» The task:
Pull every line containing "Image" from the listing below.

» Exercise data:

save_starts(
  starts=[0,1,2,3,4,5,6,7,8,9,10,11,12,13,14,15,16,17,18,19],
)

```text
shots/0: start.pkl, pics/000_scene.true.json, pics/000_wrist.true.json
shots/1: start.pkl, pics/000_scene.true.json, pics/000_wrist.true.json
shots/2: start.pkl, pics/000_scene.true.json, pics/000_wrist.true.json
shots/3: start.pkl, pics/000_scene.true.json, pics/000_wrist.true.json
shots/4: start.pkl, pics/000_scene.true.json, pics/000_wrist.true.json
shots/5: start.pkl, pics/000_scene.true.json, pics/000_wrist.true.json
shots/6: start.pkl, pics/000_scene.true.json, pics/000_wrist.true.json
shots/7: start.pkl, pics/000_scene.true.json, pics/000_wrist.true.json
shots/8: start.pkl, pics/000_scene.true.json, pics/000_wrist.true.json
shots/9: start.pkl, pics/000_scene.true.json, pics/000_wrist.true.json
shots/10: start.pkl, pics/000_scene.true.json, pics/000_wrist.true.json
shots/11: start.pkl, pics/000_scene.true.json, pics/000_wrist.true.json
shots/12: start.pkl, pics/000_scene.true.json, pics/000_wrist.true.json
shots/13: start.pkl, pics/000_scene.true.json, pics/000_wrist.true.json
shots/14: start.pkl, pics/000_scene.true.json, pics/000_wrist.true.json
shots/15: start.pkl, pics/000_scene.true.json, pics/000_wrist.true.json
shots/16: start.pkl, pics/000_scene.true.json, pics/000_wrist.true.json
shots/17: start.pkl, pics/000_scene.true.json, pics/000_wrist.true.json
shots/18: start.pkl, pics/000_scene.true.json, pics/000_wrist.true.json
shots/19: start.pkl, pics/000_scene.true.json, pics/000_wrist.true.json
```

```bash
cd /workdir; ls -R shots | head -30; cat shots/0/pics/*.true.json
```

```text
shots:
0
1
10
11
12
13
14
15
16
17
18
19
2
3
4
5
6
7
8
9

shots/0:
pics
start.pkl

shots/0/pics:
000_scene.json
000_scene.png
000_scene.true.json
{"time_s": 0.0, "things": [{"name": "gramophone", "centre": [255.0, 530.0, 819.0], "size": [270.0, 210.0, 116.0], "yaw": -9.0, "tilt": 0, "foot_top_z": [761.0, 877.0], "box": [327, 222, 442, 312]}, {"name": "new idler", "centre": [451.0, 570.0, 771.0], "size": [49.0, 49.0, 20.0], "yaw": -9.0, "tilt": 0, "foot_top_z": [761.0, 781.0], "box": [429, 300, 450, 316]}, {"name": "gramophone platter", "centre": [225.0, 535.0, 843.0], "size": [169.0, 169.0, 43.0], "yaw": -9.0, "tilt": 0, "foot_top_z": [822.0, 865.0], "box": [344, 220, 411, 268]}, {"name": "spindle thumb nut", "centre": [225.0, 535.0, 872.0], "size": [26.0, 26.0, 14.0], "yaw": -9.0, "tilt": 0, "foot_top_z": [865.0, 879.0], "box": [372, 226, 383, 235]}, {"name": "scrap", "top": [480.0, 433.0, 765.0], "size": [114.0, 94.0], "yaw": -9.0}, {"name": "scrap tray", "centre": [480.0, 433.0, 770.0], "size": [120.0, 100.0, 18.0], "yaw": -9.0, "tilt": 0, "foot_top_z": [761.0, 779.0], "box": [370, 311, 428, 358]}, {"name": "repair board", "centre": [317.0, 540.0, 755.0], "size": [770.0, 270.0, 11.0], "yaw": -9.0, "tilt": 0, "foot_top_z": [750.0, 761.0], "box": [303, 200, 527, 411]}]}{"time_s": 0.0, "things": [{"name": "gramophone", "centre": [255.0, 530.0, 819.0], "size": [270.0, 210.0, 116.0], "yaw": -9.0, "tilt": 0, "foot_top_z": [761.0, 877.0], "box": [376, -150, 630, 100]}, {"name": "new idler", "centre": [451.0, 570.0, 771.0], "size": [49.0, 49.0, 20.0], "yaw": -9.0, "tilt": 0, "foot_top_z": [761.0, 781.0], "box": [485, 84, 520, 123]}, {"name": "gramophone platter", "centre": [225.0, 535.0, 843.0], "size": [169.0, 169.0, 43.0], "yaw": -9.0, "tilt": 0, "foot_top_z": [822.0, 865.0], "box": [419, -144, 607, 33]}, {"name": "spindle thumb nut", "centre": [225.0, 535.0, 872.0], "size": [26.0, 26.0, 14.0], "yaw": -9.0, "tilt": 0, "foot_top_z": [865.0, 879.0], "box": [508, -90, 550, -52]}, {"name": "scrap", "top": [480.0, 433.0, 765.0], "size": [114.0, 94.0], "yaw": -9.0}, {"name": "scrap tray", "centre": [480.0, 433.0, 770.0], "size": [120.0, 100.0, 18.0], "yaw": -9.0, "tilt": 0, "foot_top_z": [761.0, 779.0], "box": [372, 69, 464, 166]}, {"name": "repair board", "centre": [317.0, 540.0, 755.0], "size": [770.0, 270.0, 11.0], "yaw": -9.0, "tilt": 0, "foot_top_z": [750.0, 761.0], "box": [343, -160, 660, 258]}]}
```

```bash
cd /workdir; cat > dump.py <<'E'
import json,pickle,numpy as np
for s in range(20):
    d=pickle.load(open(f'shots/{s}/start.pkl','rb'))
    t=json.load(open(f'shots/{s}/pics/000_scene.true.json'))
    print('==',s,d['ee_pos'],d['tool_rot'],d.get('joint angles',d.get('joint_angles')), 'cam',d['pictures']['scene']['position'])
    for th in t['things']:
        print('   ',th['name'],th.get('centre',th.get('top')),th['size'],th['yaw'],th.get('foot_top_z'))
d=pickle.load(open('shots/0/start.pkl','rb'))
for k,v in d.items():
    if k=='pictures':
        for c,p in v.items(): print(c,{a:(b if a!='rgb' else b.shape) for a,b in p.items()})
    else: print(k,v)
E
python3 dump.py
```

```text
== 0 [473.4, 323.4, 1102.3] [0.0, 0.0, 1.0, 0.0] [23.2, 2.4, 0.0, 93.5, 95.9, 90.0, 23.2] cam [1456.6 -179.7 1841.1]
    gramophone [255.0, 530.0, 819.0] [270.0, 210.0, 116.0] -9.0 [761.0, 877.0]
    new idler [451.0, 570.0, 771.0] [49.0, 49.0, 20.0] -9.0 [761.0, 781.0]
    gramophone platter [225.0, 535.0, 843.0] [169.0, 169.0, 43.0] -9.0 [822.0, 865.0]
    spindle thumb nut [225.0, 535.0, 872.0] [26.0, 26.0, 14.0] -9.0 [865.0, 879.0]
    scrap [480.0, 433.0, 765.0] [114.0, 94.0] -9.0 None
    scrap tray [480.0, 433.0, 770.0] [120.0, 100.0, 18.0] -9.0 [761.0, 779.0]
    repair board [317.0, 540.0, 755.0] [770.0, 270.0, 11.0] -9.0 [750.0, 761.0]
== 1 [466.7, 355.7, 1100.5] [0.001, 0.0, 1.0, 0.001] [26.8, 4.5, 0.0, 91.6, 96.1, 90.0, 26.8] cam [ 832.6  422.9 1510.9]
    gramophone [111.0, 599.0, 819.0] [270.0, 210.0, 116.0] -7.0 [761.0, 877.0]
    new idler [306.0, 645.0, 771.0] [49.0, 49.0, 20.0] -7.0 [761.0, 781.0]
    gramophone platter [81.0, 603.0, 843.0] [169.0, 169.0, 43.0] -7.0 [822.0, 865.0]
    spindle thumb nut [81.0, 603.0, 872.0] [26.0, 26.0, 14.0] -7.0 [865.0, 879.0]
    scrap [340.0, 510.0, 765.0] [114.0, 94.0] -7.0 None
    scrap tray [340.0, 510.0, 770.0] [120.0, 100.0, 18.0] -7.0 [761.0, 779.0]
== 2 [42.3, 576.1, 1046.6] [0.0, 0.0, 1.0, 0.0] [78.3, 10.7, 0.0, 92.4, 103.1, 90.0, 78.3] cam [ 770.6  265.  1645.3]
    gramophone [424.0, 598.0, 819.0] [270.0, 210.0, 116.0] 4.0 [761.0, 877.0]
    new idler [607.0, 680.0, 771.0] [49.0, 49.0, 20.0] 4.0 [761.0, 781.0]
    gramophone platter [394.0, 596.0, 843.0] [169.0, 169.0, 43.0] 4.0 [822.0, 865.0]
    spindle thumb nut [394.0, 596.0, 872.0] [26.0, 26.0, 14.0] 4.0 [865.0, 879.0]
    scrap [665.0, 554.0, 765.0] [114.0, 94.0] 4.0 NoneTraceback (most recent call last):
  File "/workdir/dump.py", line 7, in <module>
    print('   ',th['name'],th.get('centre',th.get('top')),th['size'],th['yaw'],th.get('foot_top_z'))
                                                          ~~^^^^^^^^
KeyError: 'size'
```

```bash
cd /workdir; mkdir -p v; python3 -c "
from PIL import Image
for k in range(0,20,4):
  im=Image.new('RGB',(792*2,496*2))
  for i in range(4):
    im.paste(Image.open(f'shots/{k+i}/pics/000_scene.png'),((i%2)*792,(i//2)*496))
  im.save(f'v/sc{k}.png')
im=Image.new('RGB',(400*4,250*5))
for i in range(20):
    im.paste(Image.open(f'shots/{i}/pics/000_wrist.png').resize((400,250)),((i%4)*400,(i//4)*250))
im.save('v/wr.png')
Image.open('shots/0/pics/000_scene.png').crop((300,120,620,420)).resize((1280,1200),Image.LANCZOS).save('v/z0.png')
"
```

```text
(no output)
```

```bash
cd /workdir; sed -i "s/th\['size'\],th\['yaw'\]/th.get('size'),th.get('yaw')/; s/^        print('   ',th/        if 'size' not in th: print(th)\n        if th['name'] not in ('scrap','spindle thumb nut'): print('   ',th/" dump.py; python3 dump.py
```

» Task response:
from PIL import Image
  im=Image.new('RGB',(792*2,496*2))
    im.paste(Image.open(f'shots/{k+i}/pics/000_scene.png'),((i%2)*792,(i//2)*496))
im=Image.new('RGB',(400*4,250*5))
    im.paste(Image.open(f'shots/{i}/pics/000_wrist.png').resize((400,250)),((i%4)*400,(i//4)*250))
Image.open('shots/0/pics/000_scene.png').crop((300,120,620,420)).resize((1280,1200),Image.LANCZOS).save('v/z0.png')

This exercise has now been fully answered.